How lucky do you feel?
That question echoed through the world’s underground, scrawled on bathroom walls, spray-painted across subway tunnel exits, written on paper that fluttered through bleak side-streets in the winter wind, printed on cheap business cards tacked to corkboard displays in darkened hallways. But always beneath one name—Limbus.
Matthew Sellers revealed the truth of Limbus, Inc. to the world, and in his tales of time travelers, intergalactic beings, and human sacrifice, he thought he had told it all. But the story of the shadowy employment agency that operates on the edge of the abyss, always finding the perfect person for the perfect job—no matter what the cost—had only begun.

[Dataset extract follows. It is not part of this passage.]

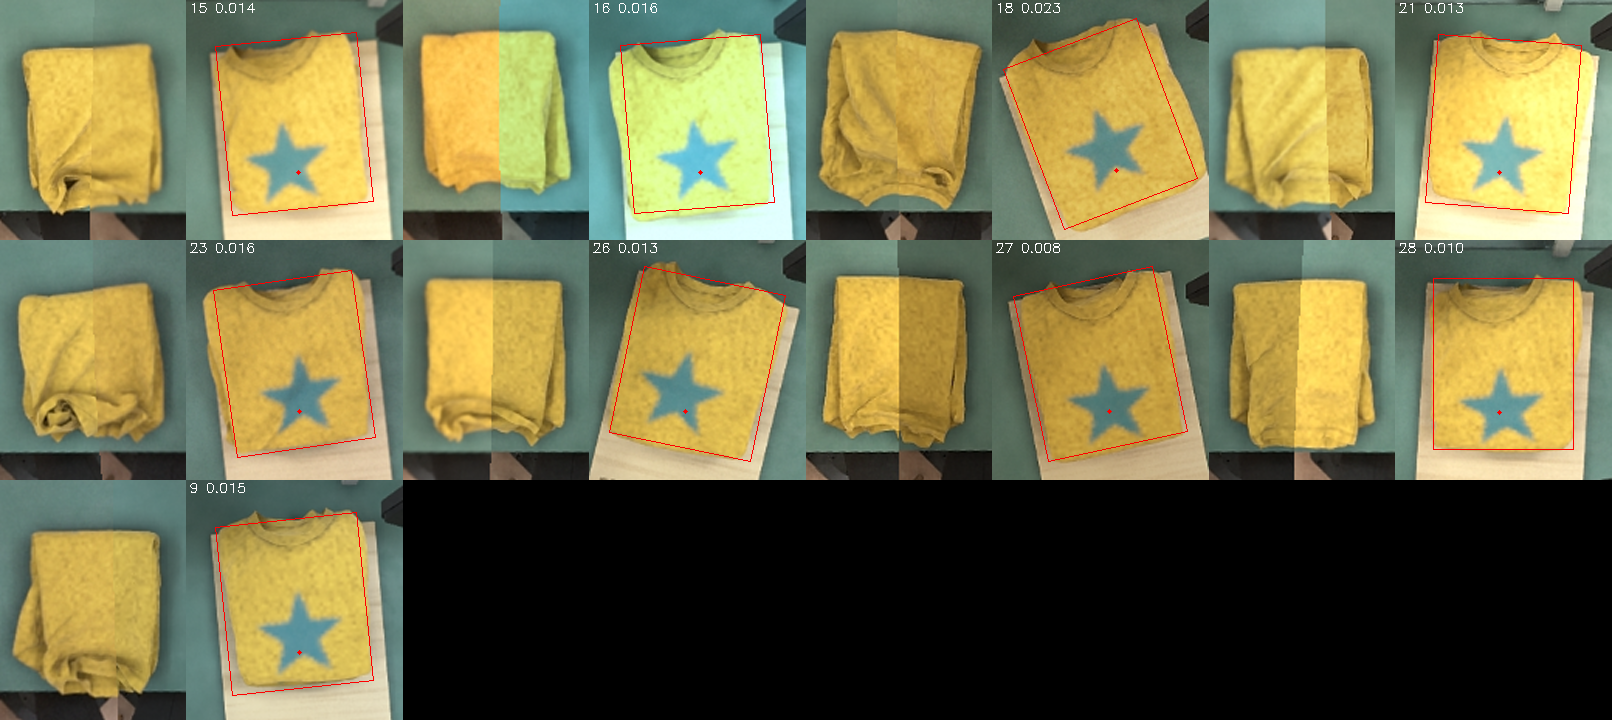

This shared-world anthology continues the story of Limbus, Inc., as told by five masters of horror, fantasy, and science fiction. But beware, for once you learn the truth of Limbus, Inc., your world will never be the same. So it's time to ask yourself . . .
How lucky do you feel?
PUBLISHERS WEEKLY
A highly unorthodox employment agency (first seen in 2013's Limbus, Inc.) returns in this shared-world anthology of five hardboiled horror-noir tales from bestselling and Stoker-winning contributors. Whether inspired by Emily Dickinson (Harry Shannon's "Zero at the Bone" ) or Edgar Rice Burroughs (Joe R. Lansdale's "Fishing for Dinosaurs"), the stories feature shattered people offered a chance to recover their lives if they accept the weird and dangerous jobs that Limbus brokers. One helps the victim of a long-cold fatal hit-and-run accident to find justice ("Lost and Found" by Joe McKinney); another gives someone a complete career makeover as a mercenary ("The Transmigration of Librarian Blaine Evans" by Gary A. Braunbeck). The plots threaten to veer out of control, as in Jonathan Maberry's closing short novel "Three Guys Walk into a Bar," in which natural and synthetic werewolves face off, but the combination of humor (Maberry's werewolf ex-cop PI enjoys Downton Abbey) and tragedy will hold the reader.